The book of Revelation opens with the following line:
Revelation 1:1 (WEB)
1 This is the Revelation of Jesus Christ, which God gave him to show to his servants the things which must happen soon, which he sent and made known by his angel to his servant, John,
Notice above that Jesus has relayed a revelation to John, which "God gave Him". Consider this from a Trinitarian perspective. Does God "give" God a revelation, and instruct God to show it to others? What exactly does it mean for a single Being to "give" something to another Person within His same Being? Does that preserve any meaningful definition of "Being", if there is one subject speaking to another, and giving another a "revelation" to pass on, all allegedly within one "Being"? It seems like there are clearly multiple minds, and multiple selfs, which do not share the same information, as one can direct another to do things.
But the above verse is far from the only place in which John presents Jesus as getting revelation from God.
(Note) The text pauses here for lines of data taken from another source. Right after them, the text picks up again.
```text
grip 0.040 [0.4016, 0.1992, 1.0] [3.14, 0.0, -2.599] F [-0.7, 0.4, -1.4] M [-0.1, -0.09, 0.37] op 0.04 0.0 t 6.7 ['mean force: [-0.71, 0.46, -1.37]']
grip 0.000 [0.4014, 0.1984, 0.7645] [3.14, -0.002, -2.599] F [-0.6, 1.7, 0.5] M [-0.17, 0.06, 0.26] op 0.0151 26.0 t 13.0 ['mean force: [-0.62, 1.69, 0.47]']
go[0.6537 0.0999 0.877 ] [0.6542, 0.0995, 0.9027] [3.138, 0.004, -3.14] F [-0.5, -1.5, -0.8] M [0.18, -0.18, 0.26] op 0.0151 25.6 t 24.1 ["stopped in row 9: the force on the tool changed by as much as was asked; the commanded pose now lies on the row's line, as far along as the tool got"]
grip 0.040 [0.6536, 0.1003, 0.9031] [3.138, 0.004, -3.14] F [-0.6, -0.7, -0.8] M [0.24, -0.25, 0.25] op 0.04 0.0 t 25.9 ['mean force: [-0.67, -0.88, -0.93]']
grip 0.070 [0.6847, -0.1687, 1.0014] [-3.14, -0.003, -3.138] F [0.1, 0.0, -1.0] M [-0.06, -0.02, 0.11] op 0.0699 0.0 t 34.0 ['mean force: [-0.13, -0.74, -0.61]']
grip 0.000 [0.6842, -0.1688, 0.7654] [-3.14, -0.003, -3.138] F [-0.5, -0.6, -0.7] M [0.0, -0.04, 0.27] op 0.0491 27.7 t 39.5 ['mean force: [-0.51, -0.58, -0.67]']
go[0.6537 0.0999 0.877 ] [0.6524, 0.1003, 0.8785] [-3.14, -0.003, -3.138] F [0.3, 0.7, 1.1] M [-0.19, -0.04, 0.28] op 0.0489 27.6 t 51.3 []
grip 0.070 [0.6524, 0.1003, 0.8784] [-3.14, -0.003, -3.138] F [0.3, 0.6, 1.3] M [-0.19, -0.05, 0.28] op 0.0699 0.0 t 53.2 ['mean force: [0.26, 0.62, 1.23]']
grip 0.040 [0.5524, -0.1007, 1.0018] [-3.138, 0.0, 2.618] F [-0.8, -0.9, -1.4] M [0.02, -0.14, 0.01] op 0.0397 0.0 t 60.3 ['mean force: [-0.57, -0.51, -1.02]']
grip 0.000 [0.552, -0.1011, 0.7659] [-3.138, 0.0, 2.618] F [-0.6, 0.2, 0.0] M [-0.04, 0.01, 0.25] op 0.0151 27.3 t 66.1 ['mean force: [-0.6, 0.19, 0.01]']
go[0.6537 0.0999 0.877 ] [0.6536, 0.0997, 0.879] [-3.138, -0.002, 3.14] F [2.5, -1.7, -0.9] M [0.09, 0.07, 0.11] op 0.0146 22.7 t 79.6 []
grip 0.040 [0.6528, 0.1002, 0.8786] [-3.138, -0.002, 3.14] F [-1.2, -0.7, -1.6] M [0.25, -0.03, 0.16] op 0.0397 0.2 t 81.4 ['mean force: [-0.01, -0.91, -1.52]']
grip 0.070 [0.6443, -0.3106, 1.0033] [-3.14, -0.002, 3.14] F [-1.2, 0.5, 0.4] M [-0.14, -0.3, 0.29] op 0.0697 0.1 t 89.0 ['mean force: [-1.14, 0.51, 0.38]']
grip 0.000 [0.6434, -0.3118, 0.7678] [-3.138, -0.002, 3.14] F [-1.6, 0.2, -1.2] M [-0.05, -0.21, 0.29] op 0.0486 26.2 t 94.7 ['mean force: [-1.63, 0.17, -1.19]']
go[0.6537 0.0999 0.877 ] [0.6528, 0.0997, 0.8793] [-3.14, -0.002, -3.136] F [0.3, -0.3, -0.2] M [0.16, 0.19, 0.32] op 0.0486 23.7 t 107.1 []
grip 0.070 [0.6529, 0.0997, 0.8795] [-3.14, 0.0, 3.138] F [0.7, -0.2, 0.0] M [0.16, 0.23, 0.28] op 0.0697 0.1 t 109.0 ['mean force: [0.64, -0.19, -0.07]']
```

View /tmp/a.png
Repeatedly in John's Gospel, Jesus says that the message that He was preaching was not His own, but given to Him by God:
John 7:16-18 (WEB)
16 Jesus therefore answered them, "My teaching is not mine, but his who sent me.
17 If anyone desires to do his will, he will know about the teaching, whether it is from God, or if I am speaking from myself.
18 He who speaks from himself seeks his own glory, but he who seeks the glory of him who sent him is true, and no unrighteousness is in him.
John 8:28 (WEB)
28 Jesus therefore said to them, "When you have lifted up the Son of Man, then you will know that I am he, and I do nothing of myself, but as my Father taught me, I say these things.
John 12:49-50 (WEB)
49 For I spoke not from myself, but the Father who sent me, he gave me a commandment, what I should say, and what I should speak.
50 I know that his commandment is eternal life. The things therefore which I speak, even as the Father has said to me, so I speak."
John 14:10 (WEB)
10 Don't you believe that I am in the Father, and the Father in me? The words that I tell you, I speak not from myself; but the Father who lives in me does his works.
Also see John 3:34, 17:8.
Notice the strength and consistency with which Jesus denies preaching His own message, and instead, how He says that He is giving a message that has been given to Him from God. Under a Trinitarian view of God, or one in which Jesus is God, these statements become astounding puzzles, which strain the mind to conceive of how they could be anything other than deception. If Jesus is in fact God, then every last word He spoke did come from Himself. If Jesus is in fact God, then His message was His own. If Jesus is God, then the Father is His very same Being, and under most classical understandings, even has the very same mind, and will. Such a situation would turn these into very strange statements indeed - ones whose meanings can only be determined under an edifice of developed Trinitarian theology, and even then, with difficulty.
Or, they can be taken to mean that the Messiah, who is not God, received a message from God, and faithfully preached that message, even under persistent persecution. And, as the passage from the book of Revelation shows, God has continued to give revelation to Jesus, even after His earthly life, as He occupies His exalted position.
Consider which suggested understanding of these passages is more clear. Think carefully on which interpretation makes these passages plain, and understandable, and which one turns them into a puzzle. Ask whether a statement like Revelation 1:1 - the opening sentence to a book - is implied in its context to be a very mysterious saying, into which the reader is to read all of the implied theology which Trinitarianism requires in order for it to make sense. Trust that Jesus is able to say that His message did not come from Himself, and have that mean simply what it appears to mean - it came from another, namely, God.